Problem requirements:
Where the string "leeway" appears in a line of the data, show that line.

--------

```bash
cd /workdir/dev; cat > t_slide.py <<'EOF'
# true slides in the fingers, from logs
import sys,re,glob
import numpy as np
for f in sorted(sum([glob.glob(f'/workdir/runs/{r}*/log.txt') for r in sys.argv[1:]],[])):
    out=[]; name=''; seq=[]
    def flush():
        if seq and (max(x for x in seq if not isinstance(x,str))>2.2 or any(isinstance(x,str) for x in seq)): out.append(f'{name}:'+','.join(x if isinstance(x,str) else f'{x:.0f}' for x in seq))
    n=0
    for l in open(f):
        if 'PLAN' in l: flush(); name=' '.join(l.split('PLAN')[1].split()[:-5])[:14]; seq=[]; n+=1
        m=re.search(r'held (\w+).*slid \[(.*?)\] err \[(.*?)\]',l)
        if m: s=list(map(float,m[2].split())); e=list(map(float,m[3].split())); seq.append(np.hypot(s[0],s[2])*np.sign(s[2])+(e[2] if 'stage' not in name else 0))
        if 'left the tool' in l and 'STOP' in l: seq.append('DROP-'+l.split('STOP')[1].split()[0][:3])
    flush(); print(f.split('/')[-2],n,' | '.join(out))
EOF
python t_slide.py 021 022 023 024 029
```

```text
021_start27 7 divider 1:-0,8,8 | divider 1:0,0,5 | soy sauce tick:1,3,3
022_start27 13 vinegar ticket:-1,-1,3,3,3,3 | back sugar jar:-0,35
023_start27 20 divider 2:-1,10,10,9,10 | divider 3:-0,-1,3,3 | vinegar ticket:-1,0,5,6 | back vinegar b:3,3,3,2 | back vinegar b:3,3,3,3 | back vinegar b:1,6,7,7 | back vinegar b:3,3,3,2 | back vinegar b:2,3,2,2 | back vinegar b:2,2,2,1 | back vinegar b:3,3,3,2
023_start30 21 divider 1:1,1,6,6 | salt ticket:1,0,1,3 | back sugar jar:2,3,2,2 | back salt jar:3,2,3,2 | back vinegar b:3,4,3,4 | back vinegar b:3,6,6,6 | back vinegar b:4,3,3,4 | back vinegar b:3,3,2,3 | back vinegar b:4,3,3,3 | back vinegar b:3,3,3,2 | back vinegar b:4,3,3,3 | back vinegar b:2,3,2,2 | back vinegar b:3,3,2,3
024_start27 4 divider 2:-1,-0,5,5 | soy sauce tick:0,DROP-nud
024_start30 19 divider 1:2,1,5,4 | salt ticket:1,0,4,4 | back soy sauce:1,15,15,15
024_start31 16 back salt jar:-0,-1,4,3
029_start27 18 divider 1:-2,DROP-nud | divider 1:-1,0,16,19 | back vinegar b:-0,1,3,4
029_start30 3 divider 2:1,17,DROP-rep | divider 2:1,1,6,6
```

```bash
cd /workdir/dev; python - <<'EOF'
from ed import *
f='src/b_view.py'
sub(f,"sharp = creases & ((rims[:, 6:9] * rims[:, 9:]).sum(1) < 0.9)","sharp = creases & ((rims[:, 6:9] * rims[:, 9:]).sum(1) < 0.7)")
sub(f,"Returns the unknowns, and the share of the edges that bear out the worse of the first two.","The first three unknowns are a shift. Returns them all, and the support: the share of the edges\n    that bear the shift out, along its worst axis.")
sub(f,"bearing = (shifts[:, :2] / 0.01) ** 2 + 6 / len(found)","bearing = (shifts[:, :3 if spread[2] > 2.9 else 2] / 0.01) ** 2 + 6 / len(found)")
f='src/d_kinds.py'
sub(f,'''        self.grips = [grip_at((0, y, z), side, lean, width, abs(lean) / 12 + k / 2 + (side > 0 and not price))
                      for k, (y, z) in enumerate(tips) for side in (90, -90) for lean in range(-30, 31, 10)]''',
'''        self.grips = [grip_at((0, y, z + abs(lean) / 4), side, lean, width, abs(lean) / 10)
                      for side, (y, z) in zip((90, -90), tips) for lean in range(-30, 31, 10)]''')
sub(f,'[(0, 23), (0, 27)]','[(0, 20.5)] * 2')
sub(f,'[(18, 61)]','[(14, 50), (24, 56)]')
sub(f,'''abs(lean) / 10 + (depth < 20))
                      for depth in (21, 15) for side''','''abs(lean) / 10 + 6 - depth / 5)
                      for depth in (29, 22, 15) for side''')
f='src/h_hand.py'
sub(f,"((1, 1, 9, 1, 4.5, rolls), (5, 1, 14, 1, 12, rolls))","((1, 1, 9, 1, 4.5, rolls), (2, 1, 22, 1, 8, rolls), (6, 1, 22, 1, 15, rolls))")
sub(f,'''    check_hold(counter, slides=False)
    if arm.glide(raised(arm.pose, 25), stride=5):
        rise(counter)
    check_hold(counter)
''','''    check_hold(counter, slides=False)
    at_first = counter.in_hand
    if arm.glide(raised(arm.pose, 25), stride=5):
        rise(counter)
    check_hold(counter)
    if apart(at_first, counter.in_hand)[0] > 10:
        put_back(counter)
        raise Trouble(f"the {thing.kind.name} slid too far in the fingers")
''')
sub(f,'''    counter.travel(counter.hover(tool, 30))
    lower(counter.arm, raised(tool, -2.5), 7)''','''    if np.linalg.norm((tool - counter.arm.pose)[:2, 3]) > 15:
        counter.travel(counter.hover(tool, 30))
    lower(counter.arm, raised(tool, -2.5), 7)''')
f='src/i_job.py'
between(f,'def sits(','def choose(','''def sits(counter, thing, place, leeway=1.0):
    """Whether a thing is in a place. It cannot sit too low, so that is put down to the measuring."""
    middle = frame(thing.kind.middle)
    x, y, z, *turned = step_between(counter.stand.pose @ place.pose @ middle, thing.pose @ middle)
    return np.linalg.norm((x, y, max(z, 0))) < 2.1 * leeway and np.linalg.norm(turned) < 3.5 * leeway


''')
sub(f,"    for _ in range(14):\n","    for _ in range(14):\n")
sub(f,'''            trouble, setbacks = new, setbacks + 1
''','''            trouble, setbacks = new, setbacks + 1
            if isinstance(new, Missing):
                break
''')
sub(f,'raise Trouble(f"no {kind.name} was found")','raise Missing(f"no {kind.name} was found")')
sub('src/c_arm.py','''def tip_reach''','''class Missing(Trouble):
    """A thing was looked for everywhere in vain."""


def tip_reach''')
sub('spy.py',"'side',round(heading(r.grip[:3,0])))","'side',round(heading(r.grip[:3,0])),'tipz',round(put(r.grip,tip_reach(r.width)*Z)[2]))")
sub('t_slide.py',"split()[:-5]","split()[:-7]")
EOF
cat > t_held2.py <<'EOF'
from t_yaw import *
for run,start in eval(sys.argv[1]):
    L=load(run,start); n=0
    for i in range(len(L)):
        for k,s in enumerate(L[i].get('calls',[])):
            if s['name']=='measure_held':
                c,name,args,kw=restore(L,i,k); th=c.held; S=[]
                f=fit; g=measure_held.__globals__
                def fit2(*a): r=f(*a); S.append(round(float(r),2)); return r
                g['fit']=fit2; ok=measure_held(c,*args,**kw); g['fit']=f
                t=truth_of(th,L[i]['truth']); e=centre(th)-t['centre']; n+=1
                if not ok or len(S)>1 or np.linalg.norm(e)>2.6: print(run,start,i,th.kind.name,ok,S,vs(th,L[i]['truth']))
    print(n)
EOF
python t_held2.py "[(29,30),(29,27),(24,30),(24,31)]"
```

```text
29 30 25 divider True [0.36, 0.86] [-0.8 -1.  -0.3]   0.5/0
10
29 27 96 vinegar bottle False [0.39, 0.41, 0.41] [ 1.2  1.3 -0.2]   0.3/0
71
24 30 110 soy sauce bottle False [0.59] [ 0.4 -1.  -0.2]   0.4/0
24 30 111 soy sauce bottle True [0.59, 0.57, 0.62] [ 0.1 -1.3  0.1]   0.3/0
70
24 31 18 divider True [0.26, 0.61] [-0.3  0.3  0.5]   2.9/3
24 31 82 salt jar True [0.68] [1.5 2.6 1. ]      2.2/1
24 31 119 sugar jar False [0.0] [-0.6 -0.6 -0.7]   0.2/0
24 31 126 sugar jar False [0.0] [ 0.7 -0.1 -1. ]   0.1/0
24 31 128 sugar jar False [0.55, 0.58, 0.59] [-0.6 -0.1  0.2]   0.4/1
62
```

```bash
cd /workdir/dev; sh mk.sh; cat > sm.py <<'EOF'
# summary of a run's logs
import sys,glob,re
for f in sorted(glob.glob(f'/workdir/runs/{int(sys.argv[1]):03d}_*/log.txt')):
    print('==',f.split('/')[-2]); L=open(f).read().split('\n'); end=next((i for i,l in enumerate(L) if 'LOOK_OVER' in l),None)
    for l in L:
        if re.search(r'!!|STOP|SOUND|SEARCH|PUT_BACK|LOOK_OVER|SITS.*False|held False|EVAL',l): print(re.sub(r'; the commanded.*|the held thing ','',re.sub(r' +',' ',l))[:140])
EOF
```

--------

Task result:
between(f,'def sits(','def choose(','''def sits(counter, thing, place, leeway=1.0):
    return np.linalg.norm((x, y, max(z, 0))) < 2.1 * leeway and np.linalg.norm(turned) < 3.5 * leeway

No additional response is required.